Я больше не могу это слушать. Мне пора уходить из кухни.
– В кабинете дедушки меня ждет факс. Я приду через несколько минут.
– Он должен скоро вернуться домой, – говорит она. – Ты же знаешь, ему не нравится, когда в его отсутствие кто-нибудь заходит в кабинет.
– Когда он должен вернуться? – спрашиваю я, направляясь к двери.
– Сегодня. Это все, что мне известно.
Я останавливаюсь в дверях и снова поворачиваюсь к ней.
– Мам, у тебя остались какие-нибудь личные вещи папы?
– Например? Картины? Что ты имеешь в виду?
– Например, старая расческа.
– Расческа? Ради всего святого, зачем она тебе понадобилась?
– Я надеялась, что у тебя могли остаться его волосы. Ведь иногда люди оставляют себе на память прядь волос умершего любимого человека.
Внезапно она замирает и смотрит на меня расширенными глазами.
– Она нужна тебе для проведения сравнительного анализа ДНК.

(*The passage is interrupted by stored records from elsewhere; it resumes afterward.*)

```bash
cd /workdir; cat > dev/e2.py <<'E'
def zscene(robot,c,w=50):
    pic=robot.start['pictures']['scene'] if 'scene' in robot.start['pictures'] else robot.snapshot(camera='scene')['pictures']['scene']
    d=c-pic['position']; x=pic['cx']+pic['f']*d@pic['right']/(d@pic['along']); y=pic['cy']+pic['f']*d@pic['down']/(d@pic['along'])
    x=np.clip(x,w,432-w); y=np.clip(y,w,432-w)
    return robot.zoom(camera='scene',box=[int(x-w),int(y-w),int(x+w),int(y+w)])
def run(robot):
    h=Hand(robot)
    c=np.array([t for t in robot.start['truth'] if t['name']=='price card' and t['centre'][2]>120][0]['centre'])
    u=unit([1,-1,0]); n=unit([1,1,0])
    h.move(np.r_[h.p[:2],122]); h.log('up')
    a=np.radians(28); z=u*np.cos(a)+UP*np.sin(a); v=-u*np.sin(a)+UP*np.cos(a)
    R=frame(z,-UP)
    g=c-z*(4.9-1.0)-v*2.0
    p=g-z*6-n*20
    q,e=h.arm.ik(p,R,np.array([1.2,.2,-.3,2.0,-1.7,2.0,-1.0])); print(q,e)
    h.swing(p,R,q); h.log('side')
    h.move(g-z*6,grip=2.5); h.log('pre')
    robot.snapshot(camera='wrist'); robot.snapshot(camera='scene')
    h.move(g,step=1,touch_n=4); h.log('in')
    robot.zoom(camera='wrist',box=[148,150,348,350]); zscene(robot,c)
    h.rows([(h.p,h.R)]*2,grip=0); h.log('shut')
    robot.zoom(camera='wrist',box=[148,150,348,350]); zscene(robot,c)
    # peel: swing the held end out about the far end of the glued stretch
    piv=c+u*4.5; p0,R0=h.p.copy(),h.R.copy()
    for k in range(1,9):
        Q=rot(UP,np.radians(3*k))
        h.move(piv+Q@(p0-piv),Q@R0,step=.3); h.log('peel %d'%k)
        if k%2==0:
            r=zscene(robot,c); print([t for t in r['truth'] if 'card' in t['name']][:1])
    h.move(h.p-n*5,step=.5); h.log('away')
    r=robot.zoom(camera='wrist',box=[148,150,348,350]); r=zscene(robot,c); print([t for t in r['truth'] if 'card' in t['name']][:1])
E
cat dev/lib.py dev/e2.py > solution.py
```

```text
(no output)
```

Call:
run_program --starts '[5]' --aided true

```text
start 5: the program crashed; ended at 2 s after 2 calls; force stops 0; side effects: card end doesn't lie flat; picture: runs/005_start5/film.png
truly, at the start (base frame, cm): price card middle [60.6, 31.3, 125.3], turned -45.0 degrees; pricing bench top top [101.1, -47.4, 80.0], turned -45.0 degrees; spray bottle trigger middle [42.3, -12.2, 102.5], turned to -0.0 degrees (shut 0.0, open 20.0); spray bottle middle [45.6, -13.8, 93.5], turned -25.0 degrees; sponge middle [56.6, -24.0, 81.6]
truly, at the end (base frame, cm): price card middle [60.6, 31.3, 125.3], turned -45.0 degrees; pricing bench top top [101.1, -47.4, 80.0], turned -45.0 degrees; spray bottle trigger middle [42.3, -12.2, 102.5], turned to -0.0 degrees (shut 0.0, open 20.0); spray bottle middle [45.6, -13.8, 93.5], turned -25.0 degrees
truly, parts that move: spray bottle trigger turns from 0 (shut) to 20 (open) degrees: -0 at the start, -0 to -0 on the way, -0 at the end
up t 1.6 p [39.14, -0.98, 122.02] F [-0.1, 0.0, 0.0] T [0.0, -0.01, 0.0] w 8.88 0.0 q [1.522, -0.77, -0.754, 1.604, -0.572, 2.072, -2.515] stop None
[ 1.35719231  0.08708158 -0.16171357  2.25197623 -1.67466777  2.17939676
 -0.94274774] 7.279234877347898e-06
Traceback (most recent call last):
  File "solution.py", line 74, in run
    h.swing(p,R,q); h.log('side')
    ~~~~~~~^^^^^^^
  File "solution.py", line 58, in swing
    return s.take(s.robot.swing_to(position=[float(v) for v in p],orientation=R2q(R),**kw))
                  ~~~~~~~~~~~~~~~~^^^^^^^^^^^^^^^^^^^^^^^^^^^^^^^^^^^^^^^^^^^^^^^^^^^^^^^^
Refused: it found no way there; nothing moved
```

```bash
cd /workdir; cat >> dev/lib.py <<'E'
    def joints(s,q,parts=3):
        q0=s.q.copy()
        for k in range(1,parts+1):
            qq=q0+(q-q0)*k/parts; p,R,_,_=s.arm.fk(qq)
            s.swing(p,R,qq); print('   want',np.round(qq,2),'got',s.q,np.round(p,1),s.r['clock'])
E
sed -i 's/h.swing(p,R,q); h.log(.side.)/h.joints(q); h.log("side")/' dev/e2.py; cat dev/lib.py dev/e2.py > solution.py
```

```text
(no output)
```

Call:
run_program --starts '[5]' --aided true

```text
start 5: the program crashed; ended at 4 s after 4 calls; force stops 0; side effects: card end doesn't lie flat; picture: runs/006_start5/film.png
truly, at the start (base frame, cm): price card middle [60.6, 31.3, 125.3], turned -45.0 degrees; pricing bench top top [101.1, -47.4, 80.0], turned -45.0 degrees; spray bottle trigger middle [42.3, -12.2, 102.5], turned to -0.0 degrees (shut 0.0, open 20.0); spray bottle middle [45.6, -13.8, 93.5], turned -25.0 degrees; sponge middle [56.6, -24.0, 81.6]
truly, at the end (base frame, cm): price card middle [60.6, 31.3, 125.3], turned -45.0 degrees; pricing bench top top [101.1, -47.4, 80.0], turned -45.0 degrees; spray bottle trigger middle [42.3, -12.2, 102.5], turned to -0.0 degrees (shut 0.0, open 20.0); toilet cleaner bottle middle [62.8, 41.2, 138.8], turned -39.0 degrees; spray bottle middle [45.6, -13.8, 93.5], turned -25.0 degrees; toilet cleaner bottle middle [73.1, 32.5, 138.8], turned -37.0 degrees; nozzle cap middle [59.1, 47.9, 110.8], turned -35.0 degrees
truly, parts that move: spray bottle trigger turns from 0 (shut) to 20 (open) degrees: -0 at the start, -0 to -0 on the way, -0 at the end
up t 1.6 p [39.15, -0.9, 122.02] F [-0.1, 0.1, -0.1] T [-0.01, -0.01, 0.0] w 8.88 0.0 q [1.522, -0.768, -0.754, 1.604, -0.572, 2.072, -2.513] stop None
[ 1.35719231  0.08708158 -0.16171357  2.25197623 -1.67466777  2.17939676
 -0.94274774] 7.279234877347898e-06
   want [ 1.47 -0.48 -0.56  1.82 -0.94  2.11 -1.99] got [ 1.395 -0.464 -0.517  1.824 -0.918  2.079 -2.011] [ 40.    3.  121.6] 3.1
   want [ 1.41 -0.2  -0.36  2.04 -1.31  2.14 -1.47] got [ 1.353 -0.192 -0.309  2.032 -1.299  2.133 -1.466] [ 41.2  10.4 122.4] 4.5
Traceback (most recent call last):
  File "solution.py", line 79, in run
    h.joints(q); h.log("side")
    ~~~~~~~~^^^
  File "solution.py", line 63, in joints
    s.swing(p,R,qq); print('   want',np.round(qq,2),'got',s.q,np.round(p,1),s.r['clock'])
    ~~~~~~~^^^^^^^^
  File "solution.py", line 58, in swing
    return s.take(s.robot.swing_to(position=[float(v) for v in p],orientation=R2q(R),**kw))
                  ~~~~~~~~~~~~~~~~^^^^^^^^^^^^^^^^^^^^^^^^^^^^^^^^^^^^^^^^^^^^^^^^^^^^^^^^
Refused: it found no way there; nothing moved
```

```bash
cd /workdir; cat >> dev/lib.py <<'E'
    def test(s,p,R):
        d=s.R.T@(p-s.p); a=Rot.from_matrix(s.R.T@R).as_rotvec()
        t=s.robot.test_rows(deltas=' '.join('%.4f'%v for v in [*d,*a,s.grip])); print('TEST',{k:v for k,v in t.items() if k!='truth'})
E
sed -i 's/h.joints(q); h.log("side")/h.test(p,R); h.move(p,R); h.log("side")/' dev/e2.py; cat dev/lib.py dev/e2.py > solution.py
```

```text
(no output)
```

Это утверждение, а не вопрос.
– Да. Чтобы сравнить с кровью на полу в моей спальне.
– У меня нет ничего такого.
– Ковер в спальне тот же самый, что и тогда, когда я жила здесь?
Два красных пятна на ее щеках становятся ярче.
– Ты не помнишь этого?
– Я всего лишь хотела удостовериться. А кровать та же самая?
– Ради бога, Кэтрин!
– Да или нет?
– Корпус тот же самый. Мне пришлось избавиться от матраса.
– Почему?
– Из-за пятен мочи. Ты часто мочилась в постель, когда была маленькой.
– Правда?
Теперь в ее глазах видно непонимание и смущение.
– Ты не помнишь этого?
– Нет.
Она устало вздыхает.
– В таком случае лучше не вспоминать об этом. Для ребенка это вполне естественно.
– Что ты сделала с матрасом?
– С матрасом? По-моему, Пирли приказала Мозесу выбросить его.
– Я видела Мозеса сегодня в лесу. Глазам своим не поверила. Он до сих пор работает?
– Он отказывается уйти на пенсию. Конечно, он уже не тот, что раньше, но по-прежнему справляется.
Мне невыносима мысль о том, чтобы намеренно причинить ей боль, но теперь-то что я теряю?
– Мам, я знаю, вероятность невелика, да и предположение дикое… Но ты не знаешь, папа никогда не сдавал сперму в донорский банк?
Мать смотрит на меня с таким видом, словно не может поверить, что я ее дочь.
– Прости меня, – шепчу я. – Я должна сделать это. У меня нет выбора.
Одарив меня долгим взглядом, она отворачивается и отпивает глоточек кофе.